Here is a list of books from Wiki by Loewen:
Loewen has published the following works:
- The Mississippi Chinese: Between Black and White, Cambridge: Harvard University Press, 1971; second edition, Prospect Heights, IL: Waveland Press 1988
- Loewen, James W.; Sallis, Charles (1974). Mississippi: Conflict and Change. New York: Pantheon Books.
- Loewen, James W. (1982). Social Science in the Courtroom. Lexington: D.C. Heath and Company.
- The Truth About Columbus 1989; second edition as Lies My Teacher Told Me About Christopher Columbus, paperback, 2006
- Loewen, James W. (1995). Lies My Teacher Told Me: Everything Your High School History Textbook Got Wrong. New York: The New Press.
- Loewen, James W. (1999). Lies Across America: What Our Historic Markers and Monuments Get Wrong. New York: The New Press.
- Loewen, James W. (2005). Sundown Towns. New York: The New Press. ISBN 156584887X.
- Loewen, James W. (2007). Lies My Teacher Told Me: Everything Your High School History Textbook Got Wrong. New York: The New Press.
- Loewen, James W. (2010). Teaching What Really Happened: How to Avoid the Tyranny of Textbooks and Get Students Excited About Doing History. New York: Teachers College Press.
- Loewen, James W.; Sebesta, Edward H. (2010). The Confederate and Neo-Confederate Reader: The “Great Truth” about the “Lost Cause”. Jackson, Mississippi: University Press of Mississippi. ISBN 978-1-60473-218-4
- Loewen, James W. (February 26, 2011). “Five myths about why the South seceded”. The Washington Post. Retrieved December 17, 2013.

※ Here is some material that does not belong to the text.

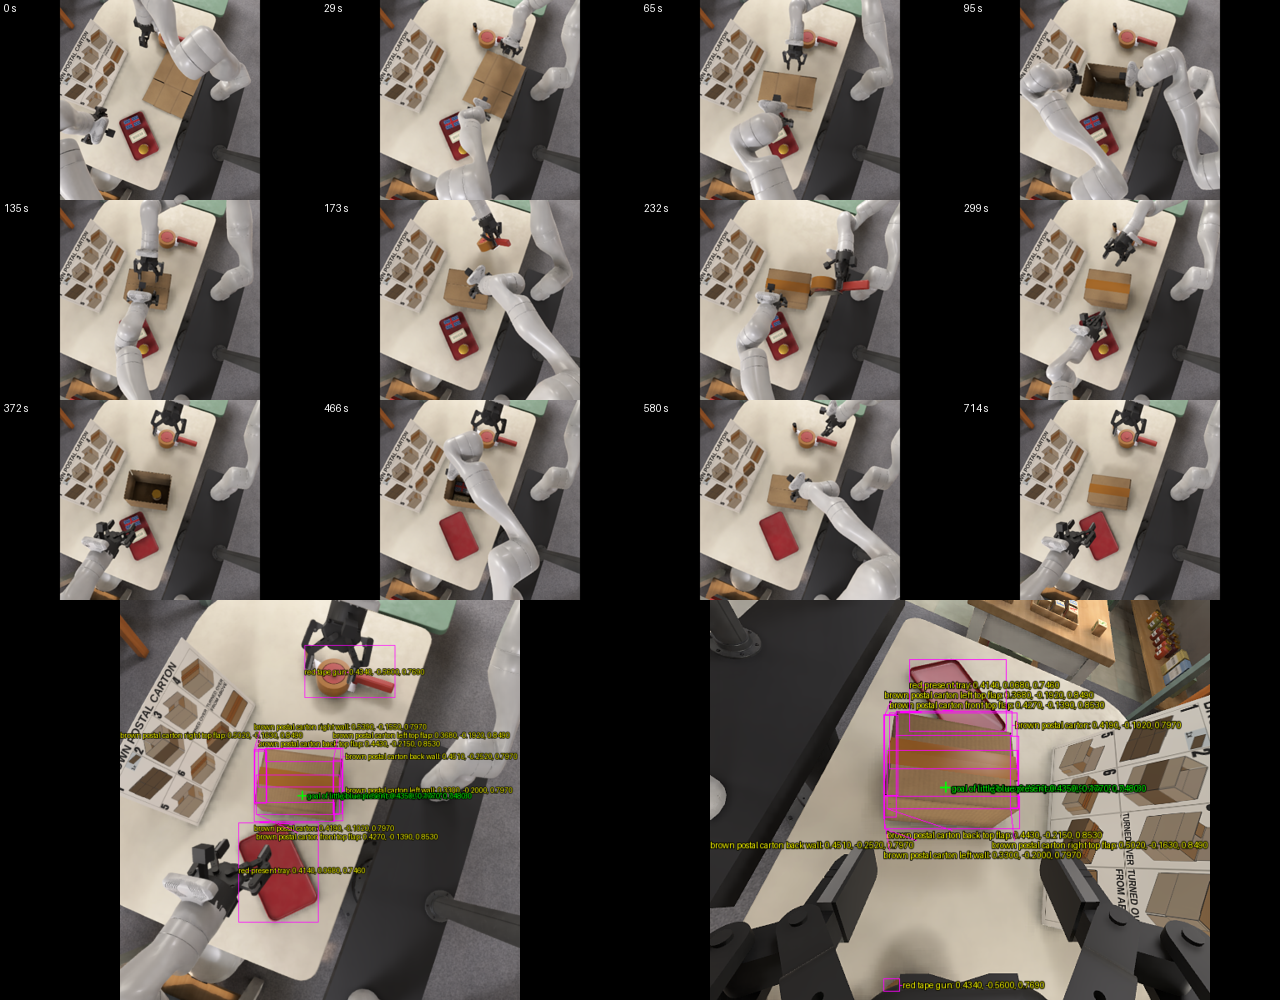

- Loewen, James W.; Stefoff, Rebecca. (2019). Lies My Teacher Told Me: Young Readers’ Edition. New York: The New Press.
- Loewen, James W. (2020). “Up a Creek, With a Paddle: Tales of Canoeing and Life”, Oakland, CA: PM Press. ISBN 978-1-62963-827-0
I am genuinely sad. His books, as I told him, have been greatly helpful.
“usually by soft-pedaling, oversimplifying and burying the thorny drama and uncertainties of the past under a blanket of dull, voice-of-God narration.”
I think that’s largely unavoidable in a textbook format. A grade school textbook has to convey a lot of information about a long period of time. I doubt it’s practical to get into the nuances and complexities. That’s where a good teacher comes in.
History textbooks certainly do often have issues, when groups like the UDC have actively worked to have them present a biased version of history.
I tried to read Loewen once, many years ago, but didn’t finish the book. However, as someone who was reading non-textbook history books from a young age, the problem may have been I simply wasn’t the audience Loewen was writing for.